Paralytic, the Drosophila voltage-gated sodium channel, regulates proliferation of neural progenitors.

Author information

1
Department of Physiology, Department of Biochemistry and Biophysics, University of California at San Francisco, San Francisco, California 94158, USA.
2
Howard Hughes Medical Institute.
3
Neuroscience Initiative, Advanced Science Research Center, the Graduate Center, City University of New York, New York 10031, New York.
4
Program in Developmental and Stem Cell Biology, The Hospital for Sick Children, Toronto, Ontario, M5G 1X8, Canada.
5
Arthur and Sonia Labatt Brain Tumour Research Centre, The Hospital for Sick Children, Toronto, Ontario, M5G 1X8, Canada.
6
Department of Molecular Genetics, University of Toronto, Toronto, Ontario, M5S 3E1, Canada.

Abstract

Proliferating cells, typically considered "nonexcitable," nevertheless, exhibit regulation by bioelectric signals. Notably, voltage-gated sodium channels (VGSC) that are crucial for neuronal excitability are also found in progenitors and up-regulated in cancer. Here, we identify a role for VGSC in proliferation of Drosophila neuroblast (NB) lineages within the central nervous system. Loss of paralytic (para), the sole gene that encodes Drosophila VGSC, reduces neuroblast progeny cell number.

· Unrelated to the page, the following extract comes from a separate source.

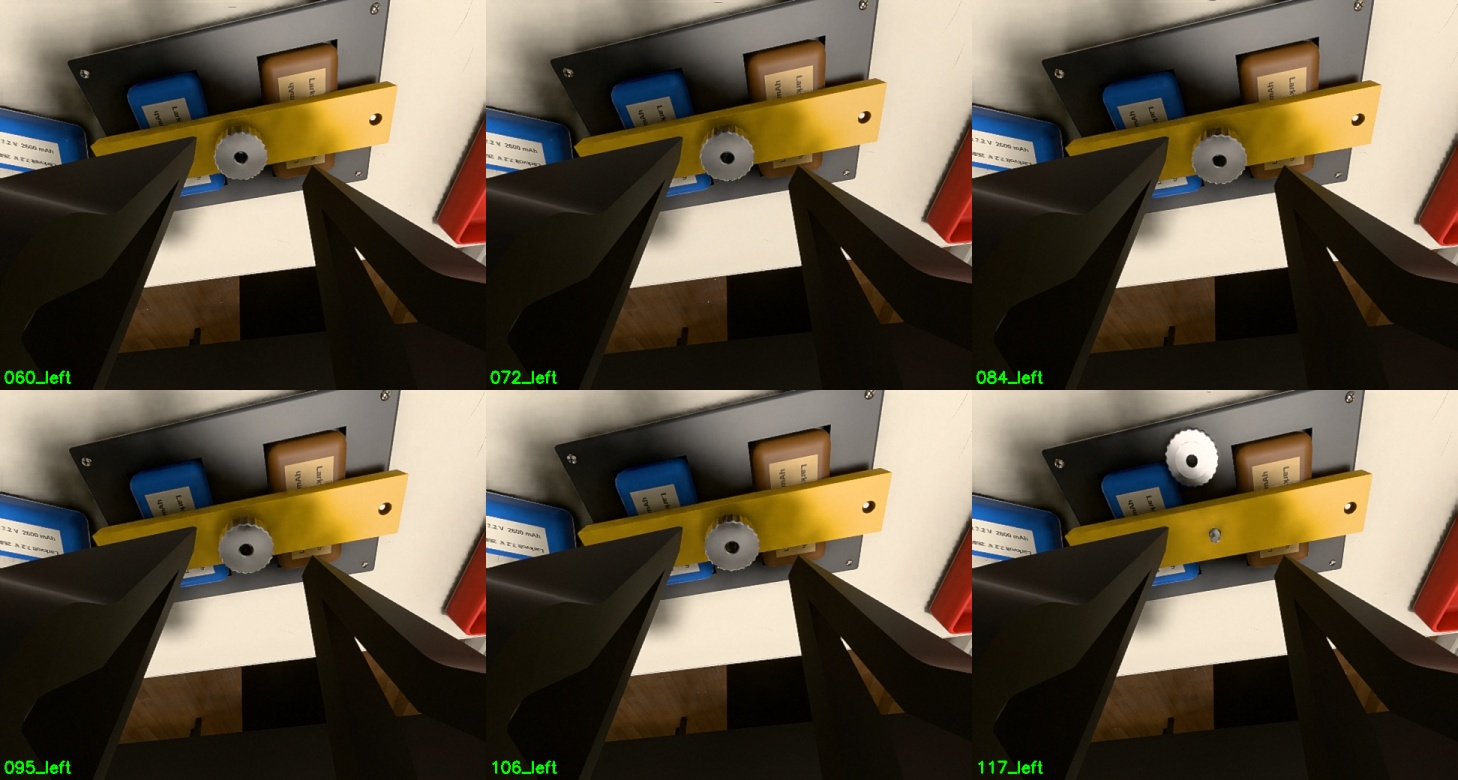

The type II neuroblast lineages, featuring a population of transit-amplifying intermediate neural progenitors (INP) similar to that found in the developing human cortex, are particularly sensitive to para manipulation. Following a series of asymmetric divisions, INPs normally exit the cell cycle through a final symmetric division. Our data suggests that loss of Para induces apoptosis in this population, whereas overexpression leads to an increase in INPs and overall neuroblast progeny cell numbers. These effects are cell autonomous and depend on Para channel activity. Reduction of Para expression not only affects normal NB development, but also strongly suppresses brain tumor mass, implicating a role for Para in cancer progression. To our knowledge, our studies are the first to identify a role for VGSC in neural progenitor proliferation. Elucidating the contribution of VGSC in proliferation will advance our understanding of bioelectric signaling within development and disease states.

KEYWORDS:

cancer biology; development; drosophila; neuroscience; proliferation; stem cells

PMID:
31753914
PMCID:
PMC6942049
[Available on 2020-06-01]
DOI:
10.1101/gad.330597.119
[Indexed for MEDLINE]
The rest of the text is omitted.